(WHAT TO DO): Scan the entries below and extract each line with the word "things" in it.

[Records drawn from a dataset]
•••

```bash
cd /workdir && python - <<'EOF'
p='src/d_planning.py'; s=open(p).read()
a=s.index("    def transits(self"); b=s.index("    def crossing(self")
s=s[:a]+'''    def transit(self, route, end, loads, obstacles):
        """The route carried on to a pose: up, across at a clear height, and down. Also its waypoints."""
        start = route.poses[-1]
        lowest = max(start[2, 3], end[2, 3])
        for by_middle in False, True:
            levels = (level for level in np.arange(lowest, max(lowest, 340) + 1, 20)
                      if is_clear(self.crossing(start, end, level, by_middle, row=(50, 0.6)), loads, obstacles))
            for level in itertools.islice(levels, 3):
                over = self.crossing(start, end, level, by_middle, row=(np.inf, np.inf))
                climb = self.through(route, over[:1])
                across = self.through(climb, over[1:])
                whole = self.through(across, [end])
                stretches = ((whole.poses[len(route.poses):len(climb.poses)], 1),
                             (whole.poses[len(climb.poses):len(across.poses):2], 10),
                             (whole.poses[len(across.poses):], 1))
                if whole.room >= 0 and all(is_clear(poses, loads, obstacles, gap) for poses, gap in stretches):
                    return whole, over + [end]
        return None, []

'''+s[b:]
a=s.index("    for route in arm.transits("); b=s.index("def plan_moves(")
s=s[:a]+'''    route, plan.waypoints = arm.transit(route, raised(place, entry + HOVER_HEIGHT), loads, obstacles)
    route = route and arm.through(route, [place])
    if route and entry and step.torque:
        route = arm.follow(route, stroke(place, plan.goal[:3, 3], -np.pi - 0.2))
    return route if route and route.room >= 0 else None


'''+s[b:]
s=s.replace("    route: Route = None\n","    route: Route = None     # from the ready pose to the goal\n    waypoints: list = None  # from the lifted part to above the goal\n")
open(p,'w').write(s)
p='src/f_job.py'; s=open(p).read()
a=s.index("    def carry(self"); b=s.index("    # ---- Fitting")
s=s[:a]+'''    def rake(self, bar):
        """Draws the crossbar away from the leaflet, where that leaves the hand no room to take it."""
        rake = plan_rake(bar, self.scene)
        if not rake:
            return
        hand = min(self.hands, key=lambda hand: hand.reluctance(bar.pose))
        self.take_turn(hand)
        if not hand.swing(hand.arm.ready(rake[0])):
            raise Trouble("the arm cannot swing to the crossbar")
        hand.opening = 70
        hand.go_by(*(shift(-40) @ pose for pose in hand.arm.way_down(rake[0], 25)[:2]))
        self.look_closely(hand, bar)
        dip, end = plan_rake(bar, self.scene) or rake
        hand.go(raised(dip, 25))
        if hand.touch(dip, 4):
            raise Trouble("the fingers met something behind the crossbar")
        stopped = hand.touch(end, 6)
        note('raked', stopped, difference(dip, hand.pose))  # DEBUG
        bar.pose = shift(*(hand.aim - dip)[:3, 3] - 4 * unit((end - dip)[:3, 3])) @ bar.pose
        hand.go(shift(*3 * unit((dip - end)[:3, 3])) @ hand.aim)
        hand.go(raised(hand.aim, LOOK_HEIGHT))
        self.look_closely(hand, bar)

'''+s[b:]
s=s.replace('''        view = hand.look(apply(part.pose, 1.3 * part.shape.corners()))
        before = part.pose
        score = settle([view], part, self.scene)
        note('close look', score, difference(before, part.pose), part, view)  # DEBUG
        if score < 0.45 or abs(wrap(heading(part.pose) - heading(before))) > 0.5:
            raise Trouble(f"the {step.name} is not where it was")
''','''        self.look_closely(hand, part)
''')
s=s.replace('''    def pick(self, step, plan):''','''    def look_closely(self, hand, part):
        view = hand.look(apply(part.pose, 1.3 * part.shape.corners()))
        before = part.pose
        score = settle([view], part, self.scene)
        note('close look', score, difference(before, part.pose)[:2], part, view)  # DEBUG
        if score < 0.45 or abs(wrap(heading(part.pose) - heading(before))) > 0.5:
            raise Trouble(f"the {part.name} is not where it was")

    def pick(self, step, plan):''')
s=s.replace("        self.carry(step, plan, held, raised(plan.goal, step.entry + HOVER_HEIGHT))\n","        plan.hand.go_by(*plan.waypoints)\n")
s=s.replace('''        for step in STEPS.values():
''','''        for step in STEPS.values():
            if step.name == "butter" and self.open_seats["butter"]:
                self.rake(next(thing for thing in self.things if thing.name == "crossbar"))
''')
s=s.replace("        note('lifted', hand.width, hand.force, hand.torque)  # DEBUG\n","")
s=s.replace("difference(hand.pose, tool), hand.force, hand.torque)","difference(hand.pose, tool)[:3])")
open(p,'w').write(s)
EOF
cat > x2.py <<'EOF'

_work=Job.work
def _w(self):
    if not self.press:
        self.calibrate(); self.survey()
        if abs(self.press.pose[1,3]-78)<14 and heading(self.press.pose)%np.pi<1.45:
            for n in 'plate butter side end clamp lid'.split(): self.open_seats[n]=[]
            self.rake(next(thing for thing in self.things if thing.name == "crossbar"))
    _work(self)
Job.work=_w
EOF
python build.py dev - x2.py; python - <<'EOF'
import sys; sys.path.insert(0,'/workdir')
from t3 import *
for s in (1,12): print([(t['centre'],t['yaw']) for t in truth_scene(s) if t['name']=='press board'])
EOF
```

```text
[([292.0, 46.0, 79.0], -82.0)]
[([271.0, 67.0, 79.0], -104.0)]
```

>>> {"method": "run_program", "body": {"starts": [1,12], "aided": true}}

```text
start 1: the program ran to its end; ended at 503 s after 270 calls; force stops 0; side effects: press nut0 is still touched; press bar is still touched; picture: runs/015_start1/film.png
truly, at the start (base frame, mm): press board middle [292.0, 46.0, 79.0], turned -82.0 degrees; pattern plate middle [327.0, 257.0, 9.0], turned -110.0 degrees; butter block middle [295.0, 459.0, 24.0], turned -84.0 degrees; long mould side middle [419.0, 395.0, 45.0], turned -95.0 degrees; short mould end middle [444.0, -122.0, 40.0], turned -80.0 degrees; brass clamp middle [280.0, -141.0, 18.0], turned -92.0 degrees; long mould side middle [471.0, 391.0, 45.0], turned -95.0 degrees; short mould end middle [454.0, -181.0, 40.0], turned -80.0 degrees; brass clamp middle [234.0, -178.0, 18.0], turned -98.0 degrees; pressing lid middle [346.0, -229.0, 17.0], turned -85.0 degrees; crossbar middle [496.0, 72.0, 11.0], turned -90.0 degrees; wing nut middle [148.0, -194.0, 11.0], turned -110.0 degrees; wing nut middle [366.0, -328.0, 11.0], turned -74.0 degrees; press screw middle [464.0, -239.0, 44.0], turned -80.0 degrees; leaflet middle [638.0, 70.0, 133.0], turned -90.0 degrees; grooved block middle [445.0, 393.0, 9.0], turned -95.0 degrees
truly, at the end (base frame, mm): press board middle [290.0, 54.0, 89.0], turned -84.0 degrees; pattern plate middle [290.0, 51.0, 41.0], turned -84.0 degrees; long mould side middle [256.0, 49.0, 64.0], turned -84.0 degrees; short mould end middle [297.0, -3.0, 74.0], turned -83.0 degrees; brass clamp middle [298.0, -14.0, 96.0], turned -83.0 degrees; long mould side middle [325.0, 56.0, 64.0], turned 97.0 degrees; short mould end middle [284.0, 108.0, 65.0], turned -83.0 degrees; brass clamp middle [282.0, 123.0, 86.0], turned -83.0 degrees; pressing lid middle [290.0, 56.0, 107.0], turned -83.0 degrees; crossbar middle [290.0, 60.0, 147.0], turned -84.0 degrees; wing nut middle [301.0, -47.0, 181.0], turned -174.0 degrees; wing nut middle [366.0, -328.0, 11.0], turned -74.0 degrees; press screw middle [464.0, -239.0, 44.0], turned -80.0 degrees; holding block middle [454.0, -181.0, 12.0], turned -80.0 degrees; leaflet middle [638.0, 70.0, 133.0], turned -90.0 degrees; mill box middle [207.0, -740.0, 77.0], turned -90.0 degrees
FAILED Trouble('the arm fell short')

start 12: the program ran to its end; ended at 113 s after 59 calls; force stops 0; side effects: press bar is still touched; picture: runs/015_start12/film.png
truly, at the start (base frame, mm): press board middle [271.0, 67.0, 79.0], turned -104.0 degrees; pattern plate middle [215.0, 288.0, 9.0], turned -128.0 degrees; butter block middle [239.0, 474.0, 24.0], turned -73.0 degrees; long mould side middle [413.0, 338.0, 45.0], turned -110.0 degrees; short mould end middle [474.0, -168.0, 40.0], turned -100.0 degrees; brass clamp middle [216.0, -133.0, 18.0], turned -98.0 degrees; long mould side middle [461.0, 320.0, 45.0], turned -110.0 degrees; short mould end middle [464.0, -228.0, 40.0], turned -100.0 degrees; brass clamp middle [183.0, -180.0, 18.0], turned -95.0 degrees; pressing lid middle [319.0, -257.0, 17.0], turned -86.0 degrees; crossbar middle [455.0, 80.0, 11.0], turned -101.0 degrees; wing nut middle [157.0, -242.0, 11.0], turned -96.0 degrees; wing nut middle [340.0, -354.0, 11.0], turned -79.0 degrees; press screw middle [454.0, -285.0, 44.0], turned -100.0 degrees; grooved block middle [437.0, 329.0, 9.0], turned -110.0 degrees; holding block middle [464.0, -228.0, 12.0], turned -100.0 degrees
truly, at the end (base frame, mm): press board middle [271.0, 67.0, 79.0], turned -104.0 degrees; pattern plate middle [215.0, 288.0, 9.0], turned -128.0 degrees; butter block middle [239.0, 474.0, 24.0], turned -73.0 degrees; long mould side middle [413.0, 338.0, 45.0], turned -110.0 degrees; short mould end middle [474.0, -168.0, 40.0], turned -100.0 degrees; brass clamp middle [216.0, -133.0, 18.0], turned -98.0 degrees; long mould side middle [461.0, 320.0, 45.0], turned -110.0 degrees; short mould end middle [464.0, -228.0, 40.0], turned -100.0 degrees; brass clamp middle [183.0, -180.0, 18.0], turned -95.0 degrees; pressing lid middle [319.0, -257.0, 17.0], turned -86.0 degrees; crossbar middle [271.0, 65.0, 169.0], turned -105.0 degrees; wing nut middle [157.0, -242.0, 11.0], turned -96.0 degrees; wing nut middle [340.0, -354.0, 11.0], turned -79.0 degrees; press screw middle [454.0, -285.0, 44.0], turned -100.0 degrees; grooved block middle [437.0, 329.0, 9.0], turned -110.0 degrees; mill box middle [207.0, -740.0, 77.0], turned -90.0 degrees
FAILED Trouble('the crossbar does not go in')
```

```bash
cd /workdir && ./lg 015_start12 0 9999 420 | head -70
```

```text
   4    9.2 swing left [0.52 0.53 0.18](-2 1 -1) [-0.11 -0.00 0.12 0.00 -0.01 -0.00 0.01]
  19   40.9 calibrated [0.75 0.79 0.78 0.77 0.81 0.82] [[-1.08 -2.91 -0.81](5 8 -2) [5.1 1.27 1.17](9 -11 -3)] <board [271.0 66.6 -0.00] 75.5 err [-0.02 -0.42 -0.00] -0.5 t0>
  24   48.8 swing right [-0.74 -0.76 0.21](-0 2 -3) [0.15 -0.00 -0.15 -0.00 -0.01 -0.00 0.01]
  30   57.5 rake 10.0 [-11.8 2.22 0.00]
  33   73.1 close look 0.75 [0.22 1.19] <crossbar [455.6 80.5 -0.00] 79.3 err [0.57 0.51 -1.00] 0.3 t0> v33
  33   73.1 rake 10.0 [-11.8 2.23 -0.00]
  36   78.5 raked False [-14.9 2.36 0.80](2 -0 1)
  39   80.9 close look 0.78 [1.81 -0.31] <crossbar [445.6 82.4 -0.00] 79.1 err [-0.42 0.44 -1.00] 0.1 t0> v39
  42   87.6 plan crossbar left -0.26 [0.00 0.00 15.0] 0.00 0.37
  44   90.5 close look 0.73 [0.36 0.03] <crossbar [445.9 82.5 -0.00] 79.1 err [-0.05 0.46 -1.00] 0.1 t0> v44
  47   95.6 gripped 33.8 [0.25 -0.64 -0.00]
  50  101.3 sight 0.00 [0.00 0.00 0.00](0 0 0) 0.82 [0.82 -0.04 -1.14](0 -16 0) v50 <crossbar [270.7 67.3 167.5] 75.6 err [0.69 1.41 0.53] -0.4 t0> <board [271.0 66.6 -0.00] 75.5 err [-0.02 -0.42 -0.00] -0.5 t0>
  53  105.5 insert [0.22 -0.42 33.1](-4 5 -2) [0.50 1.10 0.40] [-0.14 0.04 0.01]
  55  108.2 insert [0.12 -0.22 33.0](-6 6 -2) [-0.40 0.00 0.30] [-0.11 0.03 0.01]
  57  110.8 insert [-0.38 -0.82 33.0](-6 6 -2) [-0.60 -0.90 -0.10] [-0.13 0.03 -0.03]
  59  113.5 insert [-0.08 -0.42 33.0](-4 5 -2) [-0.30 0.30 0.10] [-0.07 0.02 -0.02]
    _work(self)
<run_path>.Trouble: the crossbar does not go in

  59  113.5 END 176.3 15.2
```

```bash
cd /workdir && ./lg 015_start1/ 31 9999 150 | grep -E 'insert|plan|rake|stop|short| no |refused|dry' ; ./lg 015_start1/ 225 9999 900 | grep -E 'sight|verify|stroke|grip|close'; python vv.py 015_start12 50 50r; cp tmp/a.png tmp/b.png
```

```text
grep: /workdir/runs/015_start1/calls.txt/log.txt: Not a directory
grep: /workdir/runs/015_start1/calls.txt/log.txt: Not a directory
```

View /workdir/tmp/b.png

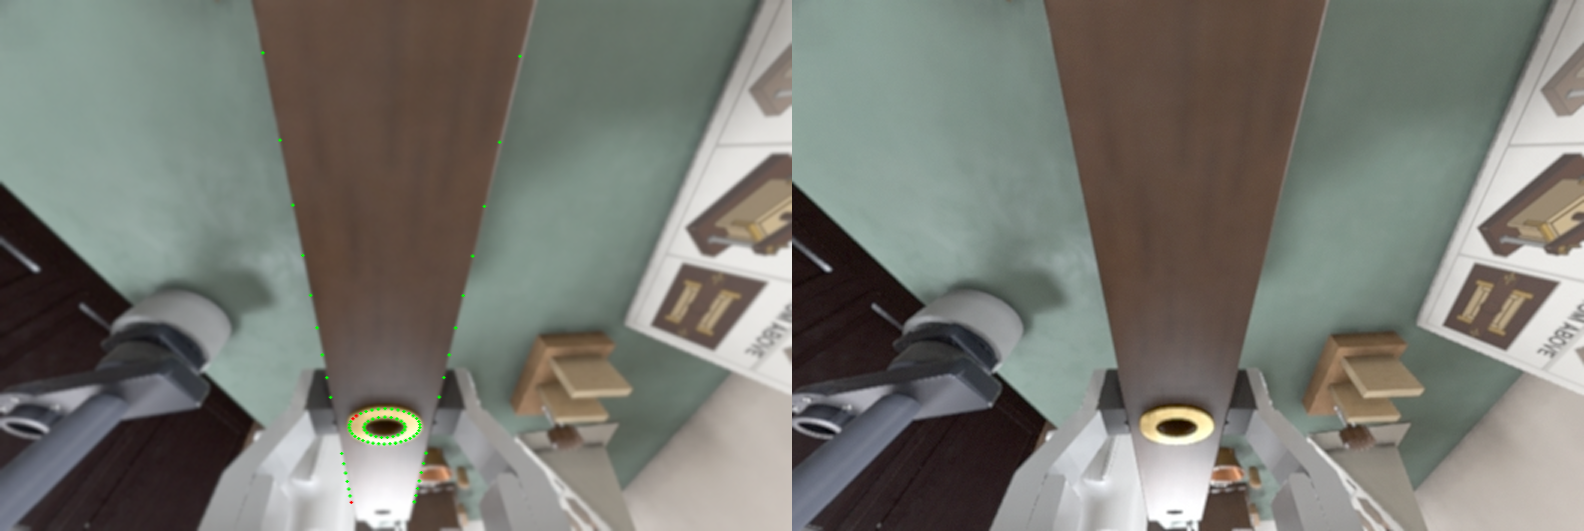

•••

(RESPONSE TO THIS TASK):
                self.rake(next(thing for thing in self.things if thing.name == "crossbar"))
            self.rake(next(thing for thing in self.things if thing.name == "crossbar"))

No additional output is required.